Gonjiam: Haunted Asylum (2018)

Synopsis-A group of young livestreamers enters an abandoned psychiatric hospital to boost online views. They soon discover the asylum’s dark reputation is horrifyingly real. It is far beyond their control.

Director- Jung Bum-shik

Cast- Wi Ha-joon, Park Ji-hyun, Oh Ah-yeon

Genre- Horror, Found Footage, Supernatural

Released- 2018

Rating: 4 out of 5.

Gonjiam: Haunted Asylum is a found-footage horror film that understands modern fear. Today, terror doesn’t just hide in shadows; it looks back at us through a screen. Director Jung Bum-shik uses livestream culture. He turns the familiar look of YouTube and social media into a nightmare. This nightmare feels all too real.

The setup is simple. Young content creators break into the notorious Gonjiam Psychiatric Hospital, hoping for clicks and clout. They bring body cams, head-mounted rigs, and a plan for staged scares. At first, the film employs performative horror, cheap theatrics, and fake supernatural events to satisfy an audience hungry for thrills. Jung lets this early stretch feel casual, full of banter and self-awareness. It’s a deliberate move that lulls the viewer into the same complacency as the characters.

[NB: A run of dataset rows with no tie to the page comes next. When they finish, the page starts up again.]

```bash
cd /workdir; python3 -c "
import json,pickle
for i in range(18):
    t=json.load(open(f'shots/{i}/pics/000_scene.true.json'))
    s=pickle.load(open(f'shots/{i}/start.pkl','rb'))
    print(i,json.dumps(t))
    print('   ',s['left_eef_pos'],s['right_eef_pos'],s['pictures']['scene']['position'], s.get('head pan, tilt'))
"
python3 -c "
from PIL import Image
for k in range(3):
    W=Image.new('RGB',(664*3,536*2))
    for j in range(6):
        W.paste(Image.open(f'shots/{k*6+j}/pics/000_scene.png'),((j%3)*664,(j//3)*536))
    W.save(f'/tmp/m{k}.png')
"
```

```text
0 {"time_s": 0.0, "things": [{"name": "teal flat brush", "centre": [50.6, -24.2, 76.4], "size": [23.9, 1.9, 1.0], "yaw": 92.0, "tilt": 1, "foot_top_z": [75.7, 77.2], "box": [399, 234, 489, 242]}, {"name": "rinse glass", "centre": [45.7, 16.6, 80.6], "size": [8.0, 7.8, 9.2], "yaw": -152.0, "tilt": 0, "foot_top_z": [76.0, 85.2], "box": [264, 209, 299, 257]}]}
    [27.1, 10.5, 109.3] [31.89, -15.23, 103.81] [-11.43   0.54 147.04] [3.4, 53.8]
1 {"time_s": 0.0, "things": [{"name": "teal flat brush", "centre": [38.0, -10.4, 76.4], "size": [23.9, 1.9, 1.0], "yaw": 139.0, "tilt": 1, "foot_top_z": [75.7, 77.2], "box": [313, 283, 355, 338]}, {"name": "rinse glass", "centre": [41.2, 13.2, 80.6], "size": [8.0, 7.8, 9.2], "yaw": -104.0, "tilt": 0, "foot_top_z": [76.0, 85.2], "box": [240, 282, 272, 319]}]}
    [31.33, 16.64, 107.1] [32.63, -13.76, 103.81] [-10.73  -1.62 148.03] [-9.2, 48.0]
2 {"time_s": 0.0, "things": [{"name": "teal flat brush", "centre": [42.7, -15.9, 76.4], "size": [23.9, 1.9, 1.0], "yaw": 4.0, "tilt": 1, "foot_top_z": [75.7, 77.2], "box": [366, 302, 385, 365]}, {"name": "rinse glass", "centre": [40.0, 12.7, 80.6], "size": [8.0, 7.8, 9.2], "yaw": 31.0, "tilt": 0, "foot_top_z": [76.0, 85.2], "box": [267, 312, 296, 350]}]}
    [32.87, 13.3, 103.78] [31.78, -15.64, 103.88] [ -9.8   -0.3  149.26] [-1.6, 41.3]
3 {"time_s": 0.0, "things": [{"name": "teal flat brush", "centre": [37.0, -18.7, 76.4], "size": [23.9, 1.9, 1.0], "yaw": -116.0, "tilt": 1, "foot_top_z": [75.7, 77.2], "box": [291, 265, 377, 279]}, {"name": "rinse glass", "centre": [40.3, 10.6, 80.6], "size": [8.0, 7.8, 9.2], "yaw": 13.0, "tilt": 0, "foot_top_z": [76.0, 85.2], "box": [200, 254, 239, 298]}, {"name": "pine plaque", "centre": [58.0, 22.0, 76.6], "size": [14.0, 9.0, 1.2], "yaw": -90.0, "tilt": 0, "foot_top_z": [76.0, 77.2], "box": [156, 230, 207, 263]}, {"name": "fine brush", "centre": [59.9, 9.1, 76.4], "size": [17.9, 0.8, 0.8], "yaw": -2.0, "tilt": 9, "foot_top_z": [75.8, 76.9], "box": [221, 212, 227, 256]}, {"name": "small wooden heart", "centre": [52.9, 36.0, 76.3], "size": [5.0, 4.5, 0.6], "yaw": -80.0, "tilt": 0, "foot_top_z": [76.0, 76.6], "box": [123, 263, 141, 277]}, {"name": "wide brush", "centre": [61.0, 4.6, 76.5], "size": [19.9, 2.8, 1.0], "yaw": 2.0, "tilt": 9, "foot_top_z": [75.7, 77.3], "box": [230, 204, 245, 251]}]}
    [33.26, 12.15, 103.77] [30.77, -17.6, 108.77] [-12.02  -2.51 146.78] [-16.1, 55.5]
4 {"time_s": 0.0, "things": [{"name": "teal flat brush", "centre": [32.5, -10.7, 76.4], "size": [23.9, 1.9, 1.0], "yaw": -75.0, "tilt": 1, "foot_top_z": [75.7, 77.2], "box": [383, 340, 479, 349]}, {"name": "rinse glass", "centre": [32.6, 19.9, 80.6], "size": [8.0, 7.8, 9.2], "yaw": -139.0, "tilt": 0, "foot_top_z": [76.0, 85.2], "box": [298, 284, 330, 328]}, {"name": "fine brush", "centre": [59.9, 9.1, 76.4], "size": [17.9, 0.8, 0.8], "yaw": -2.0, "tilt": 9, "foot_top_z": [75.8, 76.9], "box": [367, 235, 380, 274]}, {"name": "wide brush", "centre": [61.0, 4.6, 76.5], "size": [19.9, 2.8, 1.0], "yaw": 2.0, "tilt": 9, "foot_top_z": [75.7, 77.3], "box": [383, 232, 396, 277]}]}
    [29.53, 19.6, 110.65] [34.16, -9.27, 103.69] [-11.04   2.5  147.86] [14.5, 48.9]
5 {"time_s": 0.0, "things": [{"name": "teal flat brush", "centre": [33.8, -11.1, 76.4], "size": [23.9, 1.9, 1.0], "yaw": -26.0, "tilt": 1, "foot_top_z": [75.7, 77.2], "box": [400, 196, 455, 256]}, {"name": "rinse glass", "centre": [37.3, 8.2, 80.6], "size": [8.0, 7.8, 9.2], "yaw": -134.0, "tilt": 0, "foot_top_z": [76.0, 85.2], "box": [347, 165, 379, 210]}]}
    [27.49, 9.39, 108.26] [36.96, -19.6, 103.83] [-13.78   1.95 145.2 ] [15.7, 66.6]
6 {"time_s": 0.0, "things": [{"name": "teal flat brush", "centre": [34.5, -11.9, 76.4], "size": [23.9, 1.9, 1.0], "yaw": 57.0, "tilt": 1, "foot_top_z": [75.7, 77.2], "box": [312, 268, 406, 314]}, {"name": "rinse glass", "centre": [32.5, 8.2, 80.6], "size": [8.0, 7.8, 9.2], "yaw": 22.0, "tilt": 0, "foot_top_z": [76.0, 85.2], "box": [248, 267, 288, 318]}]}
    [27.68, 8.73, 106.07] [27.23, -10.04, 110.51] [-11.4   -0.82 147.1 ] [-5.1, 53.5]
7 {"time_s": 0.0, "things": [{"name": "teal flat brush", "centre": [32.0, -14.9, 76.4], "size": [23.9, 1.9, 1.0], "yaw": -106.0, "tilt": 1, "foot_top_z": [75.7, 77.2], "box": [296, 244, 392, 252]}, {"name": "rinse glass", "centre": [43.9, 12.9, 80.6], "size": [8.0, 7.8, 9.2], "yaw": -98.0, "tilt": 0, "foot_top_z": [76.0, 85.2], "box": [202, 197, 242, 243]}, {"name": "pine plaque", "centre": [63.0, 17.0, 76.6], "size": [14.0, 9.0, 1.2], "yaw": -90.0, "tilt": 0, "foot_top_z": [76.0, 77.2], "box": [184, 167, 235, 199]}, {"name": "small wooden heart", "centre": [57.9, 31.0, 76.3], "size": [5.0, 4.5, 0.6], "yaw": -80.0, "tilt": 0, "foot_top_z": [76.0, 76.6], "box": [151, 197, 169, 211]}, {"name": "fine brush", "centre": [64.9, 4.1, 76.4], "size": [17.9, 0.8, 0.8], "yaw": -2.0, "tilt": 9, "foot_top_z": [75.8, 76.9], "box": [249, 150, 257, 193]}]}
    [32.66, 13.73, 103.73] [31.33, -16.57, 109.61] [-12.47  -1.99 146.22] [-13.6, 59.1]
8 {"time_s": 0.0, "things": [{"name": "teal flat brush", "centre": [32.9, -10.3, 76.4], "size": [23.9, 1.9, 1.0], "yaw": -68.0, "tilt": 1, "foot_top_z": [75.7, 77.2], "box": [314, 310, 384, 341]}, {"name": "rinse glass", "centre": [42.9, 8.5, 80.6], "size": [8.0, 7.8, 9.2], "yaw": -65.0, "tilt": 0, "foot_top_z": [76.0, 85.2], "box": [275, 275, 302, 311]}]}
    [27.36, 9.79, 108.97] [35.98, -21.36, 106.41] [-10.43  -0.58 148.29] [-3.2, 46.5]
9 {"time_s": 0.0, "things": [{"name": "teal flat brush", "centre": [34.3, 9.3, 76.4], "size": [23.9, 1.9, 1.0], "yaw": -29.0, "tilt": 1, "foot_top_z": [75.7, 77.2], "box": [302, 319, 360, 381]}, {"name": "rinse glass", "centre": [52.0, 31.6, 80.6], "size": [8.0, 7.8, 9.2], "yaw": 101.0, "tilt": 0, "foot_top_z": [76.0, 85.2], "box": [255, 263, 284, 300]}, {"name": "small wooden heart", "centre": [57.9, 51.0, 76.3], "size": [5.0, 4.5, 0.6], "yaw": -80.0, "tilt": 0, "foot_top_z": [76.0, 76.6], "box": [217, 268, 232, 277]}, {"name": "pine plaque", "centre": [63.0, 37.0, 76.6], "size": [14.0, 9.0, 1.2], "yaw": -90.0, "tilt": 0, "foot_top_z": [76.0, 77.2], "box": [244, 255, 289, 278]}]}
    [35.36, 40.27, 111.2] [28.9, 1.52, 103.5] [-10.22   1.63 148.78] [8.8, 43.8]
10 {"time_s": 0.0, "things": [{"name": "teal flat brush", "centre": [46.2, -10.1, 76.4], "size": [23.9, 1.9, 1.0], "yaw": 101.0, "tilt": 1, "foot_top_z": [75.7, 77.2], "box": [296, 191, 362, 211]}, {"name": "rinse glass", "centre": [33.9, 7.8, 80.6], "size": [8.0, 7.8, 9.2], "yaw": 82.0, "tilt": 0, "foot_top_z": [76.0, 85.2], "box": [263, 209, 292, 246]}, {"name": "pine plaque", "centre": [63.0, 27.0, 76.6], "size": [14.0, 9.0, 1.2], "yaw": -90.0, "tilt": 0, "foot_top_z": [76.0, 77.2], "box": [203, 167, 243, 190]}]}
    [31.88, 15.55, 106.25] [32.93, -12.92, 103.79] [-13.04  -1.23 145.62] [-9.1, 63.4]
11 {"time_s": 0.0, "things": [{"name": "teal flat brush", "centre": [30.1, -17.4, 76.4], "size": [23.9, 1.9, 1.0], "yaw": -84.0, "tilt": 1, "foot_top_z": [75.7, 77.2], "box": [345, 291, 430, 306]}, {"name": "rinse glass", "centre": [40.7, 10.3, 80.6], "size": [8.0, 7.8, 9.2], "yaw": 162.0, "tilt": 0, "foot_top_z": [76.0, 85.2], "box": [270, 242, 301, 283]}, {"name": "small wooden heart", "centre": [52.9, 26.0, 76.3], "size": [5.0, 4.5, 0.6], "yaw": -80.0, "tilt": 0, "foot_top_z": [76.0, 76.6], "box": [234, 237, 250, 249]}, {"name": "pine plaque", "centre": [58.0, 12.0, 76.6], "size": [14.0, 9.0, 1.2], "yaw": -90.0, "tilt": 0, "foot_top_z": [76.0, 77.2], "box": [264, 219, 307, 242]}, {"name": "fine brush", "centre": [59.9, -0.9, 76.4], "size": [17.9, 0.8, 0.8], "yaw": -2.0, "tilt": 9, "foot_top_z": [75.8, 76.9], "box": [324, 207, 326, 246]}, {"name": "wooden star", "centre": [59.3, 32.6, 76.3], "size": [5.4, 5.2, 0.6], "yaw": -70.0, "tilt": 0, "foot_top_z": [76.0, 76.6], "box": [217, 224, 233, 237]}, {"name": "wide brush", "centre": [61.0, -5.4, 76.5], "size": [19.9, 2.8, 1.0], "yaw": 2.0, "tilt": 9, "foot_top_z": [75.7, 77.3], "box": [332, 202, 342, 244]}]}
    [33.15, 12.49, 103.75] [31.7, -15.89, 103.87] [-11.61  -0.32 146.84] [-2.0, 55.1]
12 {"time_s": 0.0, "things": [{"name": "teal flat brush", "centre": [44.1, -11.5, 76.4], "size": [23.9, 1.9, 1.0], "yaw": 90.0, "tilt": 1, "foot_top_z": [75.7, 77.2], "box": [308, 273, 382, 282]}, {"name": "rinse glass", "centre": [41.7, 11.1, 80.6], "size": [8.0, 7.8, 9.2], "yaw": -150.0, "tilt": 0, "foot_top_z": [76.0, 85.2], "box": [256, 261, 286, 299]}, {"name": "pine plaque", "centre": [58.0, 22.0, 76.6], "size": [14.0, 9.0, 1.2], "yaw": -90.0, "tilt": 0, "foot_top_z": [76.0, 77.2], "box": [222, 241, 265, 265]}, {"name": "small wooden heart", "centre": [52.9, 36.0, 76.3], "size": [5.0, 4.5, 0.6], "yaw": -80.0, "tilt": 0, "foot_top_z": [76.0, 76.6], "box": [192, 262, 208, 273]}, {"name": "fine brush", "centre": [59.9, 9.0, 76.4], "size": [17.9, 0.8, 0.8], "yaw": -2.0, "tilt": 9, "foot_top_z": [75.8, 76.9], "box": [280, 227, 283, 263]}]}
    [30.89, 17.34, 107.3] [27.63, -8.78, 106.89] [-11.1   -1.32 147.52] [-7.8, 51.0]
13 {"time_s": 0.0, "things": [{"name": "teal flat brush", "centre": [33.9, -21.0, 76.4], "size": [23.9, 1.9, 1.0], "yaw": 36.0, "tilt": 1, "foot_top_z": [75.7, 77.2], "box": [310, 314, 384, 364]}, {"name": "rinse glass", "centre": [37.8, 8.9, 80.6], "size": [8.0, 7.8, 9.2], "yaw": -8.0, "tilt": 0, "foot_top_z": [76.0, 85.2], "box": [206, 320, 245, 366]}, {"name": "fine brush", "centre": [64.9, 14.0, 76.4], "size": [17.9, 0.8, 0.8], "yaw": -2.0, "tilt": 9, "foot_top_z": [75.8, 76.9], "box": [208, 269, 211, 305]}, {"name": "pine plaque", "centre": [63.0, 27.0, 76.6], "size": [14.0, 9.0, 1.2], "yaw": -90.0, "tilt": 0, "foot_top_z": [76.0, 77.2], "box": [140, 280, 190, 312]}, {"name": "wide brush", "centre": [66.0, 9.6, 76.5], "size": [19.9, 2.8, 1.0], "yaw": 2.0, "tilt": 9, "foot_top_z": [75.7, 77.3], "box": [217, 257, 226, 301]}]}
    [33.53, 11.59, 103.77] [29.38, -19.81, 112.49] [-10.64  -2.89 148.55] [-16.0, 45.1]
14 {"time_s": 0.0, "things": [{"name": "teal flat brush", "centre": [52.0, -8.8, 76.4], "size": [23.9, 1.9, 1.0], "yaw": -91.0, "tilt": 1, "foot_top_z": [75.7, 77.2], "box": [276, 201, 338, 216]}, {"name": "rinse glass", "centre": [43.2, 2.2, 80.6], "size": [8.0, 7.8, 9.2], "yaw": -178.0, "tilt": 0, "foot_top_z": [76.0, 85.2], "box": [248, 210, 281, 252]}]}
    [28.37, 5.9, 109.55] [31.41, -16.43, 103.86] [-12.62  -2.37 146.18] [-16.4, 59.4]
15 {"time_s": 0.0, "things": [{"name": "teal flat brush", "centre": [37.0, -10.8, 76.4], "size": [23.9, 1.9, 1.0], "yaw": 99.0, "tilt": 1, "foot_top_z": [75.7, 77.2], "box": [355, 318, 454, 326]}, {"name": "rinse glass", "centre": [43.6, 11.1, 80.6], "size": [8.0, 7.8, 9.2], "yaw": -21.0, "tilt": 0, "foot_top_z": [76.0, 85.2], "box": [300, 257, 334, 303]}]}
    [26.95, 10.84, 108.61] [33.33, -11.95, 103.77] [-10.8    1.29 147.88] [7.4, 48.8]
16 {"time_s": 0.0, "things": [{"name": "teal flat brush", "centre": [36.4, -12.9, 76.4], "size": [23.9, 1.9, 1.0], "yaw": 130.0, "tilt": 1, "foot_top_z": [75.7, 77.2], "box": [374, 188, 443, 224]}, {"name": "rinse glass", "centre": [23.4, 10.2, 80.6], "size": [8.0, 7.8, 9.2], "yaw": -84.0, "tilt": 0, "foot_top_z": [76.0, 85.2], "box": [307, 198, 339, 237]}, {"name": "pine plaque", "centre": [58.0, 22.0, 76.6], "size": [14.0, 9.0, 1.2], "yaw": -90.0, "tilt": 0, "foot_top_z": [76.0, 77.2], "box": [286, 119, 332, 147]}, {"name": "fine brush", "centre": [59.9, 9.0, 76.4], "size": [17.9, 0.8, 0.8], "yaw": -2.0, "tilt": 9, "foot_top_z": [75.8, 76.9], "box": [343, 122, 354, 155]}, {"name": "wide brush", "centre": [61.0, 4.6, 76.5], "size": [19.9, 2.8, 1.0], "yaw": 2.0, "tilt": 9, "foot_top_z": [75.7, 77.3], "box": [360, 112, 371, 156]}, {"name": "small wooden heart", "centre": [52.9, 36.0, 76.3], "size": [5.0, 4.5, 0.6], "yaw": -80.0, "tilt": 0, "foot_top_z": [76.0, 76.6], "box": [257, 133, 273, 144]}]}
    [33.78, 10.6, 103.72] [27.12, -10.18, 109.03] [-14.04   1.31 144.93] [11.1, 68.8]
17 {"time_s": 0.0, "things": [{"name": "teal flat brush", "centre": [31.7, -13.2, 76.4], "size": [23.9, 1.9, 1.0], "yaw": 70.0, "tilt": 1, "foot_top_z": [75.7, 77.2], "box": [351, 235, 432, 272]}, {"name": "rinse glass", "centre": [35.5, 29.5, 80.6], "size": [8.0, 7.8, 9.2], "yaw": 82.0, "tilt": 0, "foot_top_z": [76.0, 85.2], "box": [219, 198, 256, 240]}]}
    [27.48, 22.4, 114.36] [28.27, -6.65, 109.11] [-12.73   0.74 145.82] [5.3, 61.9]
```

What sets Gonjiam apart is its patience. The movie doesn’t hurry into chaos. It slowly builds tension with small changes in space and strange sounds. There’s a growing feeling that something is off, in ways that cameras can’t fully catch. When the haunting worsens, there’s no big show. It quietly slips into the story, unsettling both characters and viewers.

Some would call this “glitch-horror” experience. Here, fear comes from things going wrong instead of big scares. Faces stay on screen too long. Smiles turn strange. Sounds drag out in odd ways. The asylum feels like a maze that changes when no one is watching. Jung uses features like comment counters, viewer reactions, and lost signals. This adds a modern sense of dread, making the audience feel part of the disaster as it happens.

The cast isn’t given much backstory, but they make the story believable. Wi Ha-joon stands out as Ha-joon, the confident leader who slowly loses control. Park Ji-hyun gives the film an emotional center as Ji-hyun. Her fear feels real, not forced. Oh Ah-yeon has one of the most disturbing scenes, using presence and expression more than words. Sometimes, silence is scarier than any jump scare.

Gonjiam uses jump scares, but rarely. When they do, they feel deserved, coming after long, quiet moments or unsettling scenes. One moment late in the film stands out as one of modern horror’s most memorable images. It’s not loud but feels deeply disturbing and personal.

Gonjiam: Haunted Asylum captures modern fear, the terror of being watched, but still alone. The live audience keeps growing. The likes keep going up, but no one helps. Horror turns into content, and that content becomes a trap.

Among found-footage horror, Gonjiam stands out. It doesn’t reinvent the genre, but perfects it for the digital age. The film is smart, controlled, and creepy. Sometimes, the scariest thing isn’t what’s in the dark, but what’s already looking at us.